Under ordinary circumstances, the owner of property can control who goes on it and for what purpose; however, a formal dedication to public use is not necessary to greatly limit that control. The legislature has imposed limitations upon the owner’s right to exclude persons from his premises or to refuse service to them on account of race or creed, if the premises are used as a place of public resort. In other instances, entirely apart from the legislative action, the courts have placed a limitation on the control that an owner might exercise over his property, as in company towns.
In this case, it is conceded that legal title to the property, over which the pickets carried their signs, was in the appellants— and not in the public. The issue presented was whether the property owners, despite their precautions and efforts to protect their right to control the use of the property, had lost the right to prevent the pickets from carrying their signs. (I take it that the pickets, sans signs, were just like other members of the public, and entitled to be where they were.)
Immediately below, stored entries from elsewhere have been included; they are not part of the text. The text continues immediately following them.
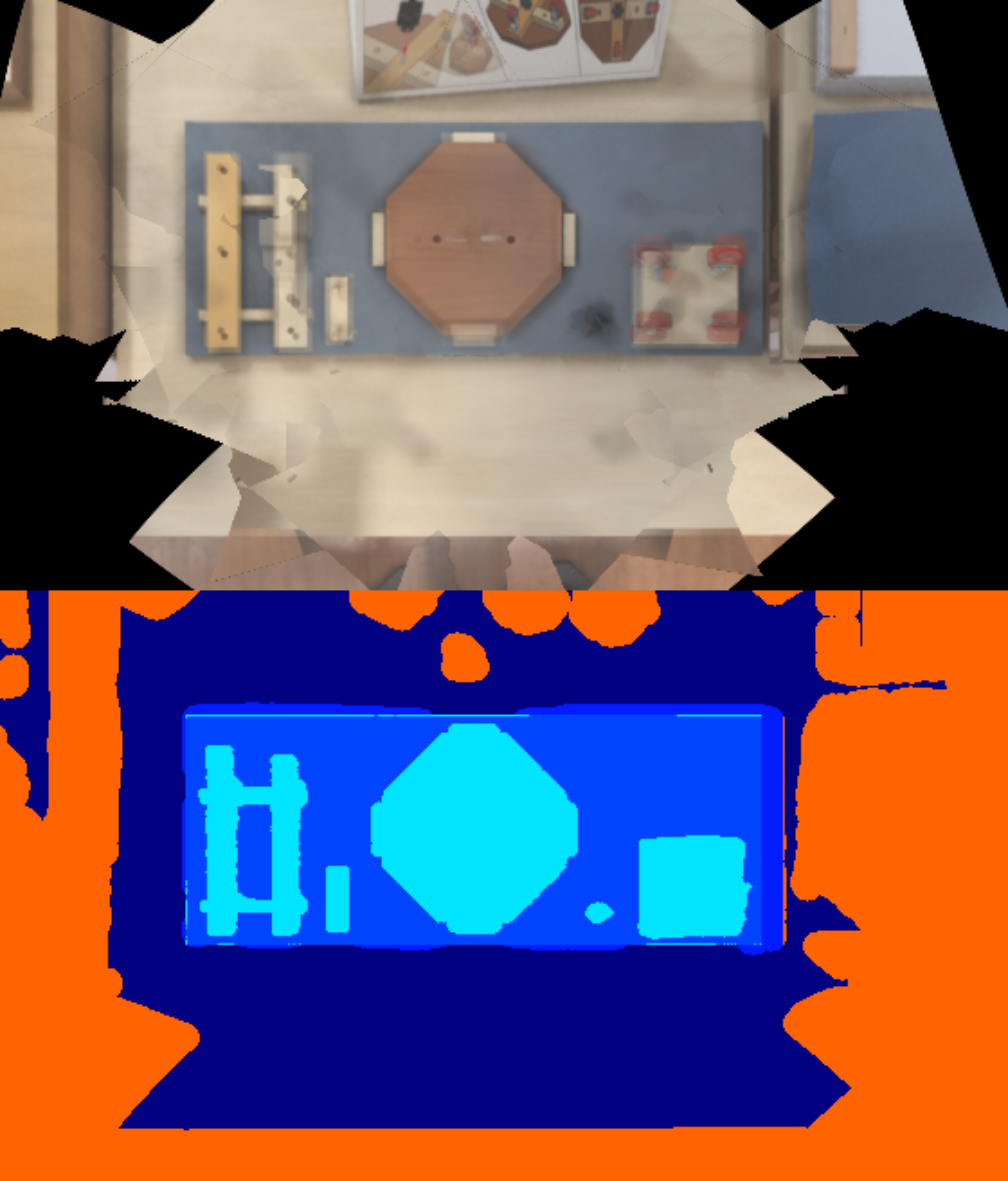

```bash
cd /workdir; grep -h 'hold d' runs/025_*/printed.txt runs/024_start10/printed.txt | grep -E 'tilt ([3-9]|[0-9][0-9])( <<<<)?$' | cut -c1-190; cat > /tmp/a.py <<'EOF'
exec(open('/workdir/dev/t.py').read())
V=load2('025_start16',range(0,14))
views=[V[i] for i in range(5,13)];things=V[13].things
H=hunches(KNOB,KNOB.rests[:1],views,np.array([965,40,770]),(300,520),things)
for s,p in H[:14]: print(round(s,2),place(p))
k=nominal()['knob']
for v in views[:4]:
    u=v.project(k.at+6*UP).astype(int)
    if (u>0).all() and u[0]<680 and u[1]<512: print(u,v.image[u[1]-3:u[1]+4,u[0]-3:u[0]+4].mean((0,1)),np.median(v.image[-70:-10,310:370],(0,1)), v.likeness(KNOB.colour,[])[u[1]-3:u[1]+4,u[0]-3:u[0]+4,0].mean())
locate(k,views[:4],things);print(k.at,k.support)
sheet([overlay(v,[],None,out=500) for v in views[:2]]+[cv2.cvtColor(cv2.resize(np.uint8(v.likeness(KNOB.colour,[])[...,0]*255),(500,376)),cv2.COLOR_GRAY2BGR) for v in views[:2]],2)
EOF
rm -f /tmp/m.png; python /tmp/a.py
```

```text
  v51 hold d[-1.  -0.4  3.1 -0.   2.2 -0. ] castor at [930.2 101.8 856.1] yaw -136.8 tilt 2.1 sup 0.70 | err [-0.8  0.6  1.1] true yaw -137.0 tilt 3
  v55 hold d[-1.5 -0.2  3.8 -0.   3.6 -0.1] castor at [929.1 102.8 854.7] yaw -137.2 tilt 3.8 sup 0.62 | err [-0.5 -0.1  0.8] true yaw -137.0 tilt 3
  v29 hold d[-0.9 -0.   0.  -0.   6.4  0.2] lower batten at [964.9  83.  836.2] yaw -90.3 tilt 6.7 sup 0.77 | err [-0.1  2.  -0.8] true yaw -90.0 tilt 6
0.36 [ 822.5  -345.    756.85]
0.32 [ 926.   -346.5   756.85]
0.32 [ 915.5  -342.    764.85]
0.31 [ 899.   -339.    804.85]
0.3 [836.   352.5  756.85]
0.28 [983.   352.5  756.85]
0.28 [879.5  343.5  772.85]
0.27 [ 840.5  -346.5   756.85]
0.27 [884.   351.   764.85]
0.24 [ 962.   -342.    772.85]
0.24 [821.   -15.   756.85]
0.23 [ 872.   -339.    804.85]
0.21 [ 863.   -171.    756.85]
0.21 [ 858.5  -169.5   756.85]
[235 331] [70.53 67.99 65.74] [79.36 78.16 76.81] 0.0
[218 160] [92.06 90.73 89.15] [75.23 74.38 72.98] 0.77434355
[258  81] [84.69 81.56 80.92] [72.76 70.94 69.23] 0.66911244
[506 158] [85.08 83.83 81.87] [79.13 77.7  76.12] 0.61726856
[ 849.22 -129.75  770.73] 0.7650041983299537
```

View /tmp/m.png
As I have indicated, I have no quarrel with the determination of the trial court: That, under the circumstances here existing, the owners had lost their right to ban picketing for informational purposes on their premises. The appellants are before the court as property owners who do not want certain people to do certain things on their property. They are not here as employers, or as individuals having any present or foreseeable future relationship with the picketing union. Just how or on what theory the appellants could get a hearing before the National Labor Relations *434Board (to determine whether pickets are justifiably on their property) is not clear to me.
If instead of being a shopping center, the property in question was merely a forty-acre pasture for contented cows, but a desirable place from which pickets could display signs imparting information (relative to the nonunion status of the employees of the J. C. Penney Company) to the customers of that company, there could be no question that the owner would be entitled to an injunction — not to restrain the picketing, but to prevent their trespass on property where they had no right to be.
Yet the logic of the pre-emption of jurisdiction, as applied by the majority, is that trespass means nothing. Given peaceful picketing and a concern engaged in interstate commerce, then the state courts are divested of jurisdiction over any controversy which might arise.
It should be noted that the question with which we are here concerned was expressly reserved in Amalgamated Meat Cutters & Butchers Workmen of North America, Local No. 427, AFL v. Fairlawn Meat, Inc. (1957), 353 U. S. 20, 1 L. Ed. (2d) 613, 77 S. Ct. 604. Unless the court there believed it possible to frame an injunction and enforce an injunction aimed narrowly at a trespass, it did a vain and useless thing in making a remand to the state court.
Until the Supreme Court of the United States holds that the law of trespass is no longer applicable to pickets under any circumstances, the state courts not only have the right, but the duty to determine the extent to which pickets may utilize the property of nonparticipants in a labor dispute.
Donworth, Weaver, and Hunter, JJ., concur with Hill, J.